El otro día murió Stewart Adams, inventor del Ibuprofeno que, no sé si gracias al medicamento, alcanzó los 95 años. ¿Dónde hay que firmar? El caso es que el Ibuprofeno se fraguó gracias a una borrachera, como si Stewart hubiera hecho la emeritense ruta CEN (Chinche, Enrique -ahora Pepe-, Nevado) a todo beber y al día siguiente, horas antes de dar un discurso, tomó el medicamento que estaba investigando para la artrosis y le curó la resaca que tenía. «Era el primero en hablar y me dolía la cabeza después de haber salido la noche anterior con mis amigos», le contó a la BBC. «Así que me preparé una dosis de 600 miligramos sólo para estar seguro y descubrí que era muy efectiva».

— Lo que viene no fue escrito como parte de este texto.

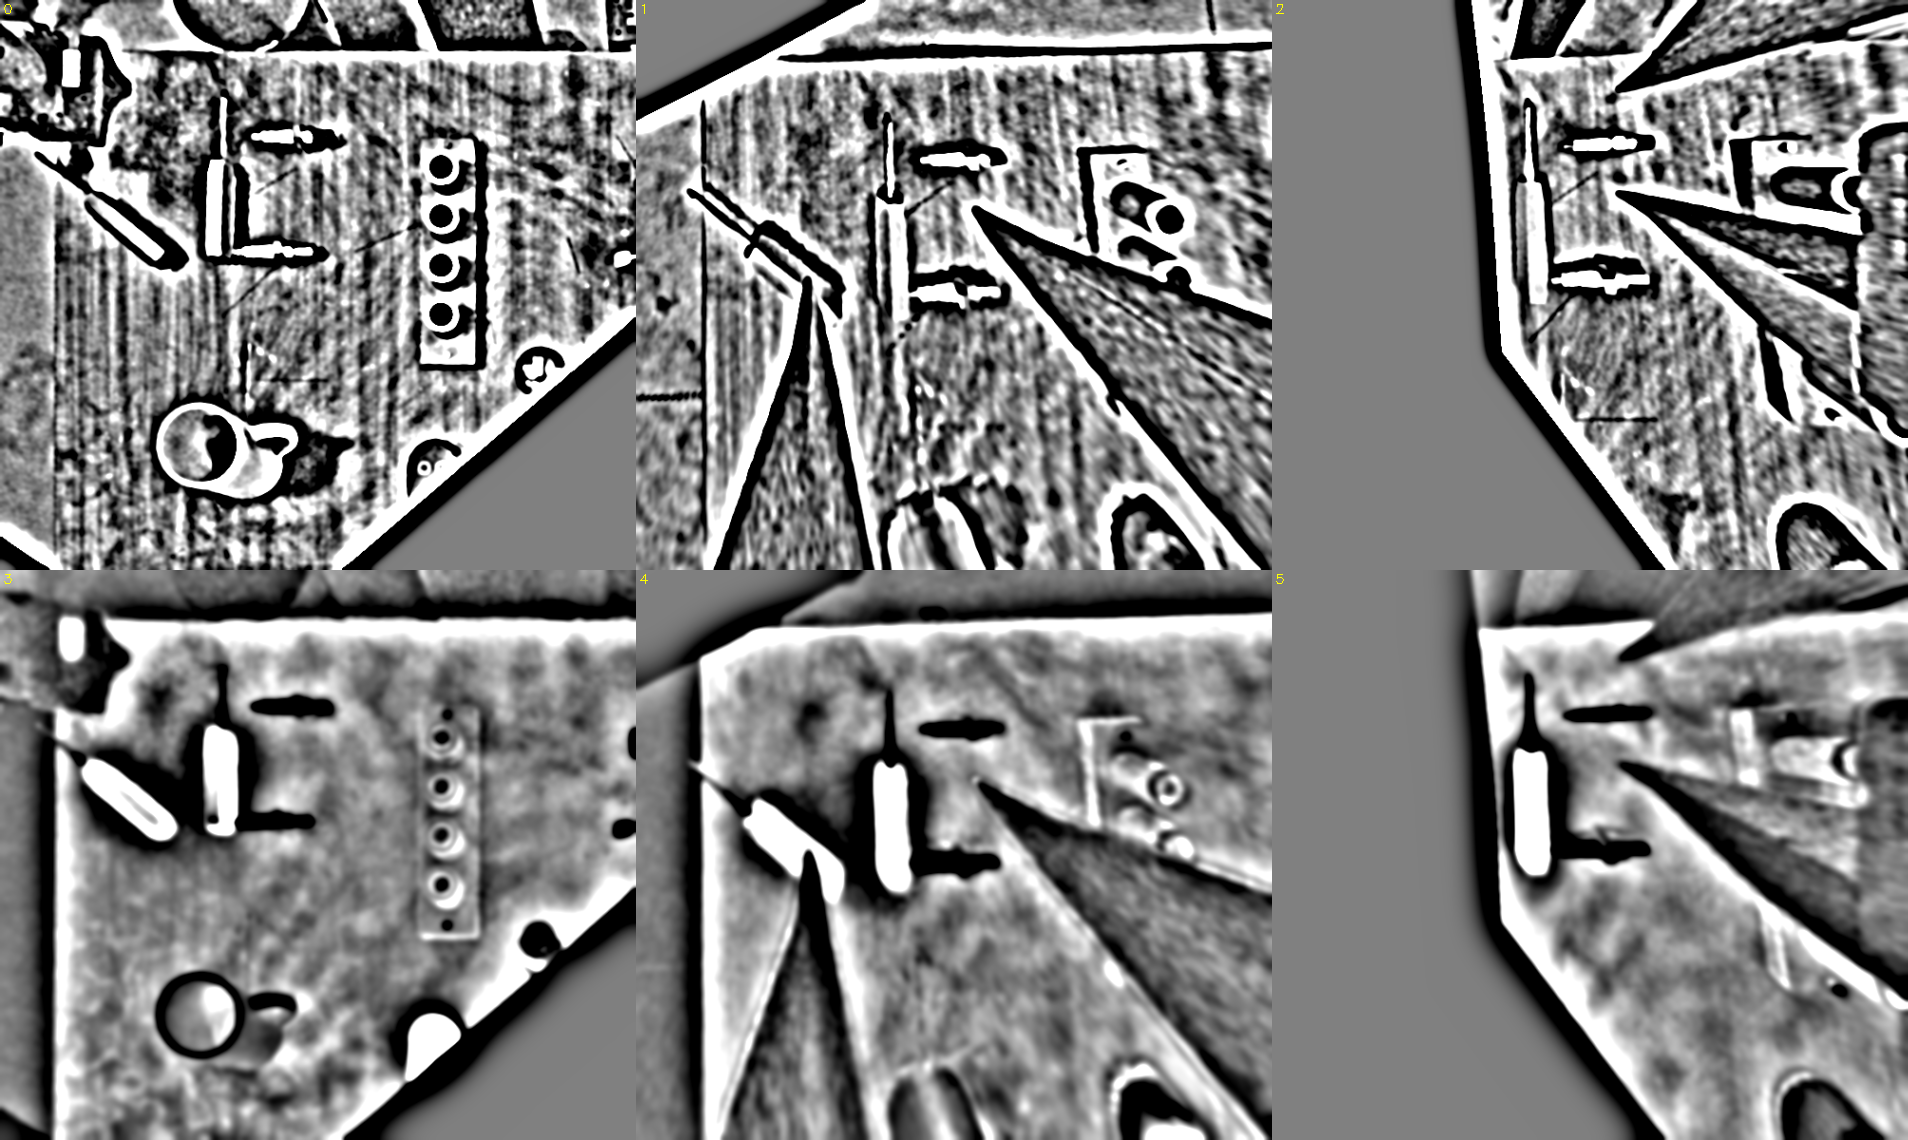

Sin embargo, yo no soy de Ibuprofeno y mi generación era de aspirina, bicarbonato (mi padre lo tomaba a puñados) y el aguardiente con romero para quitar moratones. Al hilo de estos remedios he actualizado mis personales grandes inventos, que no coinciden con los históricos de la humanidad como la rueda, la pólvora, la bombillla, la radio, el teléfono (ya en desuso), la televisión o la imprenta. Pero son ‘mis’ inventos, los que han ayudado en situaciones concretas de mi vida, los que quiero resaltar aquí, por ejemplo: la cremallera, el biberón, los dodotis, la tortilla de patatas, el abrelatas, el microondas, el tomate frito, las aceitunas rellenas, los pasteis de nata y el bacalao dorado y, también, el balón, la siesta y el vino tinto. De hecho, algunos de estos inventos han contribuido a perfilar mi silueta (similar a gestante de siete meses) y no sería plan olvidarlos ahora pues soy lo que soy gracias a ellos.

Lo que no soy es funcionario, ajeno a ese gran invento español: los días de asuntos propios. Tampoco he incluido, porque merecen tratamiento especial ‘cum laude’, a los dos inventores de mis aficiones preferidas: el tío que lío una hoja de tabaco y después «fumao» inventó el primer puro y al inventor de la pluma estilográfica con la que subrayo estas columnas. A ver qué inventan ahora.